At four o'clock on Saturday morning, David Griffith, a seaman residing in the neighbourhood, came to the shore, and was instrumental in rescuing, from their perilous situation, between thirty and forty of his fellow creatures, men, women, and children, who on various accounts had been obliged to remain on the wreck. The fearless and untiring intrepidity of this young man is above all praise.

The vessel went to pieces on Sunday. The whole of the crew was saved. Of the passengers, it is supposed that at least between sixty and seventy have lost their lives in the remorseless deep. The survivors, on leaving the rocks at daybreak, sought refuge in the nearest farm-houses and cottages, where they were received and treated with almost unheard-of kindness.

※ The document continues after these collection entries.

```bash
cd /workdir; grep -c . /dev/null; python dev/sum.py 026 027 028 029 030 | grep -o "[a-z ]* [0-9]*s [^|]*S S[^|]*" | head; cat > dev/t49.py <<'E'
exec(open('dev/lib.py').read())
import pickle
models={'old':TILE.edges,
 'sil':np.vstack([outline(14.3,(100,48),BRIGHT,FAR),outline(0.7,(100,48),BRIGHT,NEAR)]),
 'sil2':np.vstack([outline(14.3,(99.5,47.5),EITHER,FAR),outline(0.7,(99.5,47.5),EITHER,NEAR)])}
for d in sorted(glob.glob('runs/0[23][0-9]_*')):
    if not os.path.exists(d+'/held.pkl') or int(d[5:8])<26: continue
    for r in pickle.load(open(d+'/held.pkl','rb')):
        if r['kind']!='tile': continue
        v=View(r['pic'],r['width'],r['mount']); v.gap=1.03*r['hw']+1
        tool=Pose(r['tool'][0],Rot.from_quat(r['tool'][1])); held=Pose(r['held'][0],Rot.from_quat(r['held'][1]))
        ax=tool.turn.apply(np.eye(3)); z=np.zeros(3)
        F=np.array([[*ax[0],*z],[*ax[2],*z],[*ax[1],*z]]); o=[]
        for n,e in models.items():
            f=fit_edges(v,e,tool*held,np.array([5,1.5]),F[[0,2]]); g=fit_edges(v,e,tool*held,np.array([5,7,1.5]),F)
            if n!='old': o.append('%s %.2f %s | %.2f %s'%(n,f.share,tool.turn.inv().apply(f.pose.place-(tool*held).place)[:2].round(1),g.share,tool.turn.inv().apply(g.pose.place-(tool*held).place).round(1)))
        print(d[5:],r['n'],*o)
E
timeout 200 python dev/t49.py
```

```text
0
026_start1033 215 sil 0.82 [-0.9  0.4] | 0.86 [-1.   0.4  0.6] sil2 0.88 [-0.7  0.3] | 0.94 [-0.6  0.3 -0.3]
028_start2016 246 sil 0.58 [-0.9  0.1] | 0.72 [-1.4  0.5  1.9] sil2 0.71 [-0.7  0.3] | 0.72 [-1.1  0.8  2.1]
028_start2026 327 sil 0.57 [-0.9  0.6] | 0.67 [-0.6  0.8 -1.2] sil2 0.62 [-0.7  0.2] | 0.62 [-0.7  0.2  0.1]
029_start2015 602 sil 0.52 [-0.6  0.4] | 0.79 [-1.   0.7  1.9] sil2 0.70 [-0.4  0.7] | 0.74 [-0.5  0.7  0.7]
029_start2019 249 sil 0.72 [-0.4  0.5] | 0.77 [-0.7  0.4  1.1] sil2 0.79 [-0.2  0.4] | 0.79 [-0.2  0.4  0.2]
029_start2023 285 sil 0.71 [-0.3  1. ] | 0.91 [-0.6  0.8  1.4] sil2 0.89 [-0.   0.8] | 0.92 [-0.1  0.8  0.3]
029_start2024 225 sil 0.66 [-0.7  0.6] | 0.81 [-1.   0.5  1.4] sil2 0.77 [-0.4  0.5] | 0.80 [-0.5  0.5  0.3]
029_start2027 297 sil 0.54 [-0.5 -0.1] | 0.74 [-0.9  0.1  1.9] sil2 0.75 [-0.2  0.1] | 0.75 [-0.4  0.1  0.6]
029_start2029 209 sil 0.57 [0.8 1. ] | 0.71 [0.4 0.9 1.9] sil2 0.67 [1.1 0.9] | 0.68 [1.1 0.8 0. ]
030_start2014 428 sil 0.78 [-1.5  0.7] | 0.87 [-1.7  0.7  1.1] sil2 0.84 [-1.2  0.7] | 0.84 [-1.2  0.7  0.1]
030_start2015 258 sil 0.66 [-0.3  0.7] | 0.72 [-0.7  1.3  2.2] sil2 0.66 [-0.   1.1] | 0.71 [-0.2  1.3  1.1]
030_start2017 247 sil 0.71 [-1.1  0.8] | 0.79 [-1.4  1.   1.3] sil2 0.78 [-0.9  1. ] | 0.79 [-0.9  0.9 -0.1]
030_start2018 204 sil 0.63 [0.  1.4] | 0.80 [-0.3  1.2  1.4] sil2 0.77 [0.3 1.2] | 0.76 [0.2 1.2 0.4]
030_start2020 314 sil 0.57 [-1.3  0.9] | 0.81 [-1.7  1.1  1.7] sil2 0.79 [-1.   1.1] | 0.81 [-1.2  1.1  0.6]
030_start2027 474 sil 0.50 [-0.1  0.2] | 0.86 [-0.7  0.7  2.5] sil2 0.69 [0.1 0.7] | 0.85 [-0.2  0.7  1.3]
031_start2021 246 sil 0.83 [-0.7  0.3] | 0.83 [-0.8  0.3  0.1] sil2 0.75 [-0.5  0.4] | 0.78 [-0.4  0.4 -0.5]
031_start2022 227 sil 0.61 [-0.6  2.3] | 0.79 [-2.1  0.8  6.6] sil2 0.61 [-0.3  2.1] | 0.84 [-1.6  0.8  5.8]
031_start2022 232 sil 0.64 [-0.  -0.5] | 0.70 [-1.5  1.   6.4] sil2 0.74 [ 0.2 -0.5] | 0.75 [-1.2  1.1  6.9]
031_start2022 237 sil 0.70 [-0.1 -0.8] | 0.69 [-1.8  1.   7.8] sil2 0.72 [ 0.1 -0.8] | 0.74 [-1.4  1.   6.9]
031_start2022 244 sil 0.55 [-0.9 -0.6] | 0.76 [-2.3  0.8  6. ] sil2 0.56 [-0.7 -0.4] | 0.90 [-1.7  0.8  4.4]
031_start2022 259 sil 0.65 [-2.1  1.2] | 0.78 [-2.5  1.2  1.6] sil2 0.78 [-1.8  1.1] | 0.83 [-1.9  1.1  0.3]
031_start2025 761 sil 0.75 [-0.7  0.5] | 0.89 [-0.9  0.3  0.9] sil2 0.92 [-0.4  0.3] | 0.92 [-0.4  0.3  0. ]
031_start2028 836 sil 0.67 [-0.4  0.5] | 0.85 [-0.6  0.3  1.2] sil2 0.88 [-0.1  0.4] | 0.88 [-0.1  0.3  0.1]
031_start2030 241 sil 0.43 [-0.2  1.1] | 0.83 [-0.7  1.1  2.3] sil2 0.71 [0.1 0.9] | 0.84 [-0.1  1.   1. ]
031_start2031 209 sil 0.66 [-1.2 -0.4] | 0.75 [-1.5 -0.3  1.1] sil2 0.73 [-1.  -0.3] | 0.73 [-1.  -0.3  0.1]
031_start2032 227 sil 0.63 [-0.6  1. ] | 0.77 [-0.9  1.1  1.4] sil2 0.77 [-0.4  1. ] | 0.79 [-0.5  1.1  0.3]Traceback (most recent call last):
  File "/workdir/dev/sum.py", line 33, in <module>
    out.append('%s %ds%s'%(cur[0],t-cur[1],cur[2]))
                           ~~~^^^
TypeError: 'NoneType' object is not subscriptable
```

On Sunday, about the middle of the day, a large body of them appeared at Carnarvon. They were then returning to Ireland. As soon as they told their melancholy tale to the Deputy Mayor and the Bailiffs, those gentlemen called together some of the principal inhabitants. A committee was formed: subscriptions were solicited without an hour's delay, from door to door; collections were made in the evening at St. Mary's church, and in all the other places of worship; it was resolved to appropriate the Guildhall to the use of the poor sufferers, and I can assure you, without entering into a minute and tedious statement, that through the whole of this week every expedient which humanity and benevolence could devise for effectually relieving them, has been employed.


From their own lips I have heard a recital of their sorrows: and the following cases will give you a tolerably distinct as well as accurate idea of what has occurred:
  Mary Ann Watt an intelligent little girl, thirteen years old, lost both her parents in the wreck, and knew none of the surviving passengers, except a young woman, who, like herself, came from the county of Tyrone. She never saw her father after the vessel struck, nor can she give any tidings of him. She was dragged through the water to the shore. Her mother, who was a woman of an extremely delicate frame, appears to have been either too feeble or too timid to trust herself to the boom. About eight o'clock on Saturday morning, as she was standing upon the deck, a large piece of timber struck her on her left side. She held up one of her hands, uttered a faint shriek, and fell. A sailor ran to her assistance, but life was extinct. The case of the daughter, as is natural, has excited an extraordinary interest.
  The poor orphan, you will be glad to hear, has since found a home in a respectable Irish family in this town.

From the Liverpool Journal (on the authority of Captain Crosby): we regret that the crew acted in a manner derogatory to the character of British Sailors. With a selfish and cowardly inhumanity, they quitted the wreck and refused to lend the Captain any further assistance. The first and second mate (the latter is Captain Crosbie's son) and the carpenter, however, stood by him in this emergency and the two last, having got onto a rock, they made preparations for getting the passengers ashore. In a state of exposure and exhaustion, they continued their exertions for the preservation of the passengers until four o'clock in the morning when David Griffiths, a seaman in the neighbourhood, assisted by Owen Jones and other persons, succeeded in rescuing between forty and fifty men, women and children, from their perilous situation on the wreck.
  Dafydd [David] Griffiths was awarded the R.N.L.I. silver medal and £20 for his bravery. (A considerable amount of money in those days)

The wreck broke up quickly and very little was recovered of the possessions of the passengers. The wreck was sold for salvage.
  Today (2018) Some small pieces of wreckage are still on the seabed in about 6m depth.